He was a more adroit swordsman, if possible, than my previous foe, and I must admit that he led me a pretty chase and in the end came near to making a sorry fool of me—and a dead one into the bargain.
I could feel myself growing weaker and weaker, until at length objects commenced to blur before my eyes and I staggered and blundered about more asleep than awake, and then it was that he worked his pretty little coup that came near to losing me my life.
He had backed me around so that I stood in front of the corpse of his fellow, and then he rushed me suddenly so that I was forced back upon it, and as my heel struck it the impetus of my body flung me backward across the dead man.
My head struck the hard pavement with a resounding whack, and to that alone I owe my life, for it cleared my brain and the pain roused my temper, so that I was equal for the moment to tearing my enemy to pieces with my bare hands, and I verily believe that I should have attempted it had not my right hand, in the act of raising my body from the ground, come in contact with a bit of cold metal.
As the eyes of the layman so is the hand of the fighting man when it comes in contact with an implement of his vocation, and thus I did not need to look or reason to know that the dead man’s revolver, lying where it had fallen when I struck it from his grasp, was at my disposal.

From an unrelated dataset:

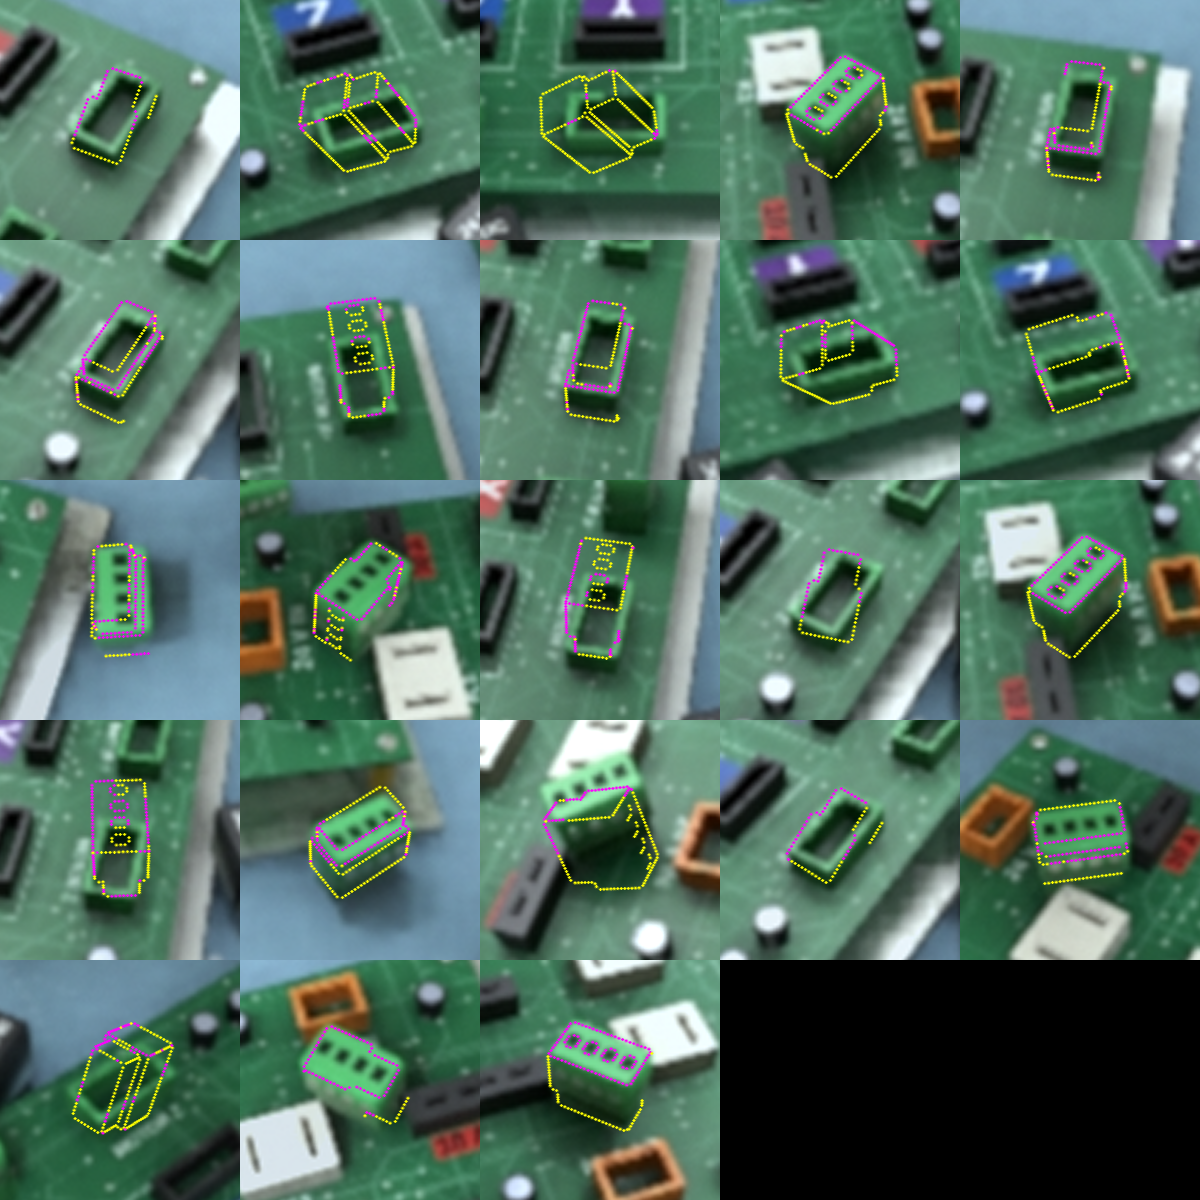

The fellow whose ruse had put me down was springing toward me, the point of his gleaming blade directed straight at my heart, and as he came there rang from his lips the cruel and mocking peal of laughter that I had heard within the Chamber of Mystery.
And so he died, his thin lips curled in the snarl of his hateful laugh, and a bullet from the revolver of his dead companion bursting in his heart.
His body, borne by the impetus of his headlong rush, plunged upon me. The hilt of his sword must have struck my head, for with the impact of the corpse I lost consciousness.
It was the sound of conflict that aroused me once more to the realities of life. For a moment I could neither place my surroundings nor locate the sounds which had aroused me. And then from beyond the blank wall beside which I lay I heard the shuffling of feet, the snarling of grim beasts, the clank of metal accoutrements, and the heavy breathing of a man.
As I rose to my feet I glanced hurriedly about the chamber in which I had just encountered such a warm reception. The prisoners and the savage brutes rested in their chains by the opposite wall eyeing me with varying expressions of curiosity, sullen rage, surprise, and hope.
The latter emotion seemed plainly evident upon the handsome and intelligent face of the young red Martian woman whose cry of warning had been instrumental in saving my life.
She was the perfect type of that remarkably beautiful race whose outward appearance is identical with the more god-like races of Earth men, except that this higher race of Martians is of a light reddish copper colour. As she was entirely unadorned I could not even guess her station in life, though it was evident that she was either a prisoner or slave in her present environment.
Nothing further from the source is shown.